The replies are as follows. First the Liberal Democrat candidate:

Dear Anthony,

Thank you for contacting Martin about the Digital Economy Act. The Liberal Democrats voted against the bill, and were not supported by the Conservatives, who abstained on the vote, scuppering any chance of effective opposition to the bill.

We have been highly critical about the so called “wash-up” process which has enabled this Bill to pass with limited Parliamentary scrutiny before the General Election. The “wash-up” of the Digital Economy Bill was essentially a carve up between the Labour and Conservative parties that ignored Liberal Democrat arguments to consult more widely before introducing a measure to introduce web-blocking for copyright infringement. Liberal Democrats voted against the Bill at 3^rd Reading in the House of Commons and against the Labour and Conservatives web-blocking amendment in both the Lords and the Commons.

Liberal Democrats remain to be convinced about the necessity for technical measures, which could include disconnection from the internet. Liberal Democrats were successful in getting the Government to agree to a period of at least a year in which no technical measures can be considered and then to undertake a process of rigorous analysis and consultation into the need for any such measures. We also believe that the music, film and other content industries must work more urgently to develop easy and affordable ways for people to legally access their products.

The recent Liberal Democrat conference in March voted to establish a party working group to look into further detail about the issues raised by the Bill.

Nick Clegg has vowed to repeal the Act if the Liberal Democrats are involved in the next government and give the issues proper time and consultation. “We did our best to prevent the Digital Economy Bill being rushed through at the last moment. It badly needed more debate and amendment, and we are extremely worried that it will now lead to completely innocent people having their internet connections cut off,” said Clegg. “It was far too heavily weighted in favour of the big corporations and those who are worried about too much information becoming available. It badly needs to be repealed, and the issues revisited.”

If Martin is re-elected as your MP he will join his Liberal Democrat colleagues in fighting to repeal this Act and allow due consideration for the issues. He would also be interested in attending Eric Joyce’s meeting on this issue in the new parliament.

If you have any further questions, please let me know.

Best wishes,

Victoria White

Martin Horwood’s campaign for Cheltenham

So the Liberal Democrats are against disconnection from the internet, instead preferring that content providers provide better ways of accessing their products. In my opinion, this is the way to go. Internet Service Providers (ISPs) should not have to police copyright infringement, as the Digital Economy Bill requires them to (Also, they are not equipped to deal with it, because of things like protocol encryption).

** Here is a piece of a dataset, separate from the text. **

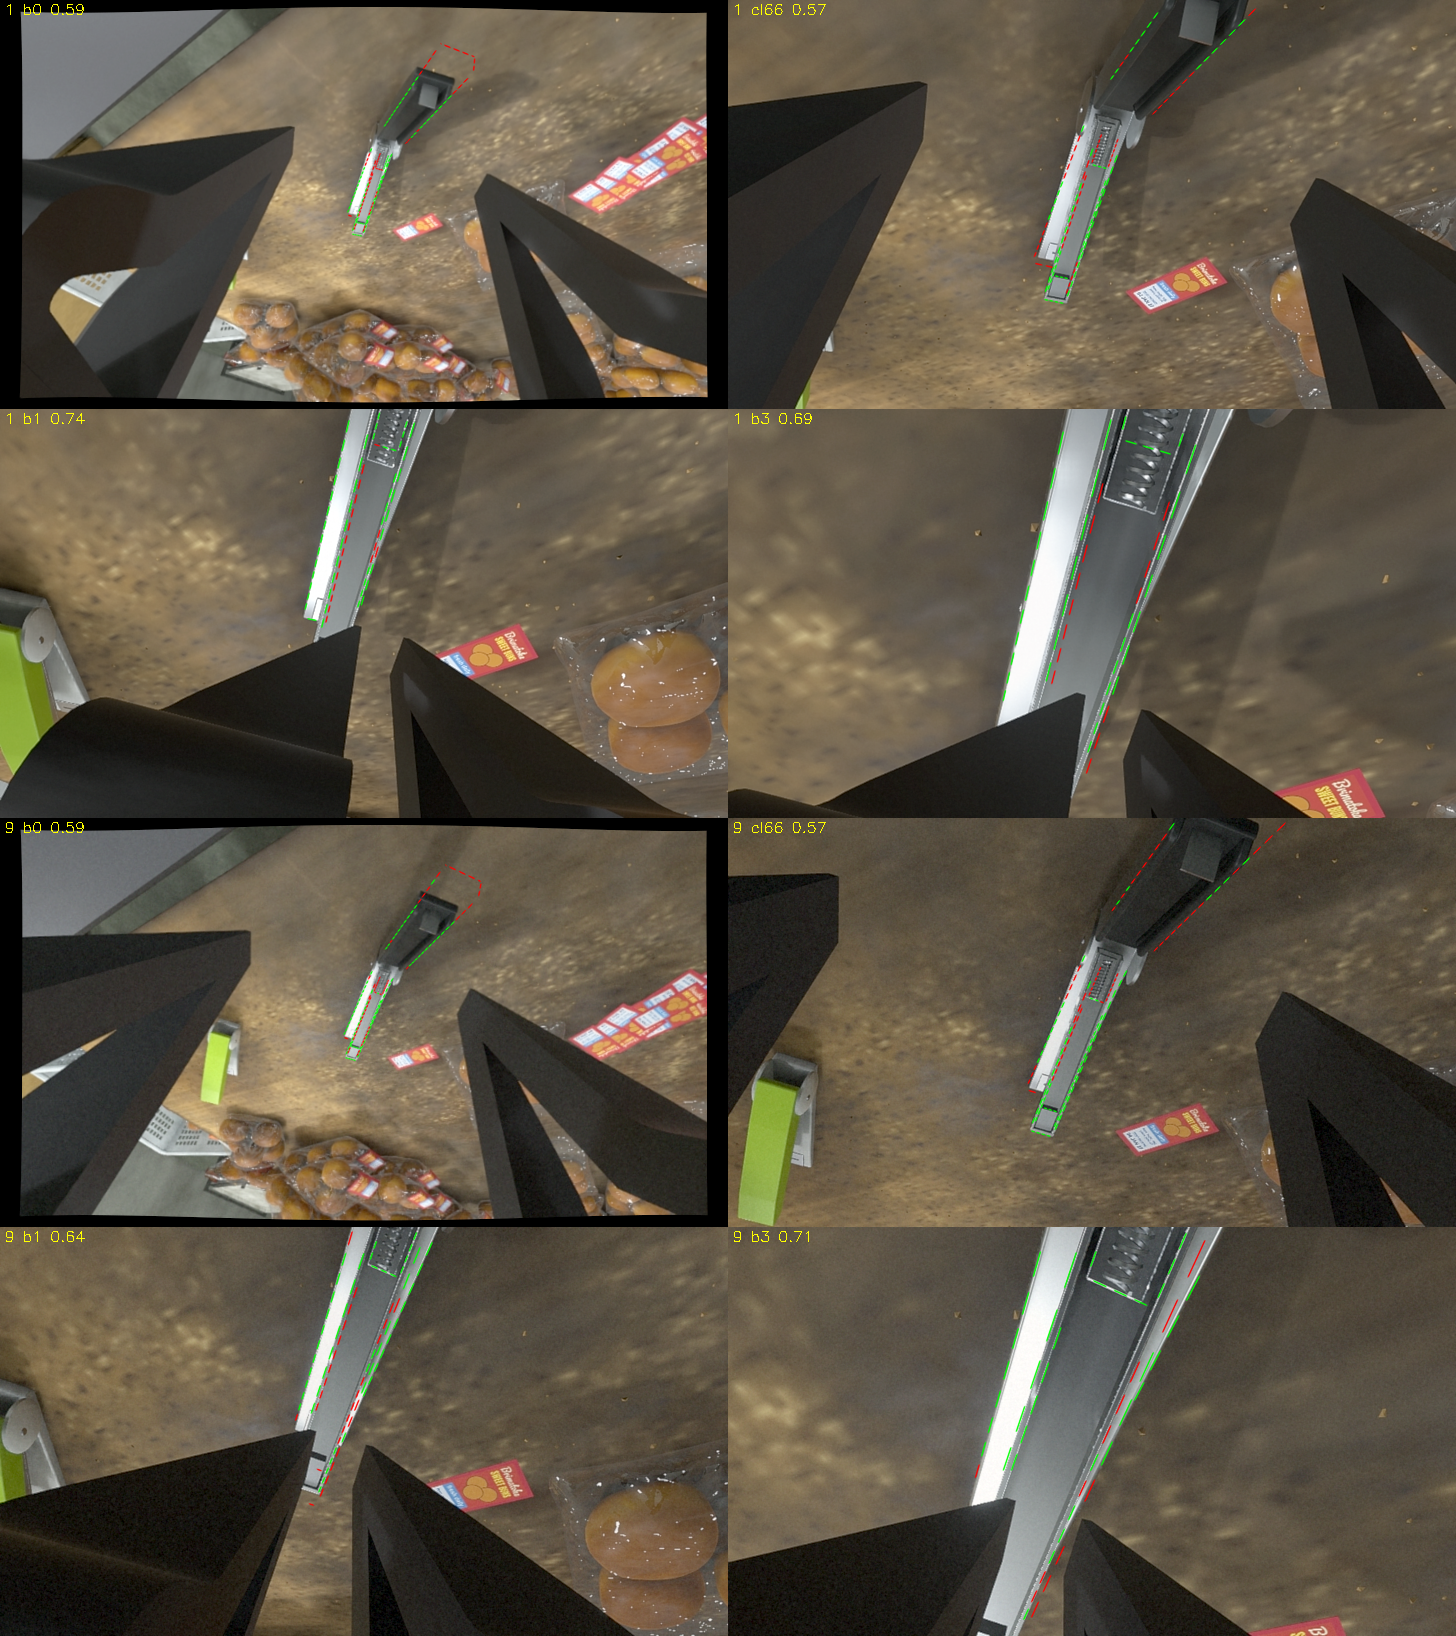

The Conservative candidate’s response is as follows:

Dear Anthony

Thank you for getting in touch about the Digital Economy Act. I certainly share your anger about how the Government rushed through such an important piece of legislation in the dying days of the last Parliament. There was absolutely no reason why they couldn’t have introduced the Bill earlier into the House of Commons, where MPs would then have been able to debate it at length. It just shows the contempt in which they hold both Parliament and the industries affected by this Act.

There can be no doubt that the legislation raised serious questions both for consumers and rights holders. That’s why we took steps to improve and strengthen the legislation in Parliament. Conservatives in the Lords sought to ensure the Bill contained a clear appeals process and robust standards of evidence where allegations of piracy are made. In the Commons, we required the Government to remove inadequate proposals for dealing with orphan works and abandon plans to establish worrying powers to amend copyright law by secondary legislation.

As you know my Party did support many of the measures in this Act. For instance a single age rating system for video games was needed to help parents understand what sort of games are appropriate for their children, and Channel 4 needed an updated remit. Most significantly, something needed to be done to try to reduce online piracy which was estimated to have cost the UK 39,000 jobs in 2008 alone.

We believe that the Act sets up a proportionate and measured response to this problem and that it contains sufficient safeguards through an appeals process and Parliamentary scrutiny for consumers to be protected. It is important to note that only the most serious and consistent offenders will face the threat of disconnection and this will only be done after they have received numerous letters and gone through an appeals process. So although I understand the strength of feeling on this proposal I do not want to rule out temporary disconnection. I will listen to the debates in Parliament and closely follow the drawing up of the codes that will govern this process to make sure that the interests of legitimate users are upheld.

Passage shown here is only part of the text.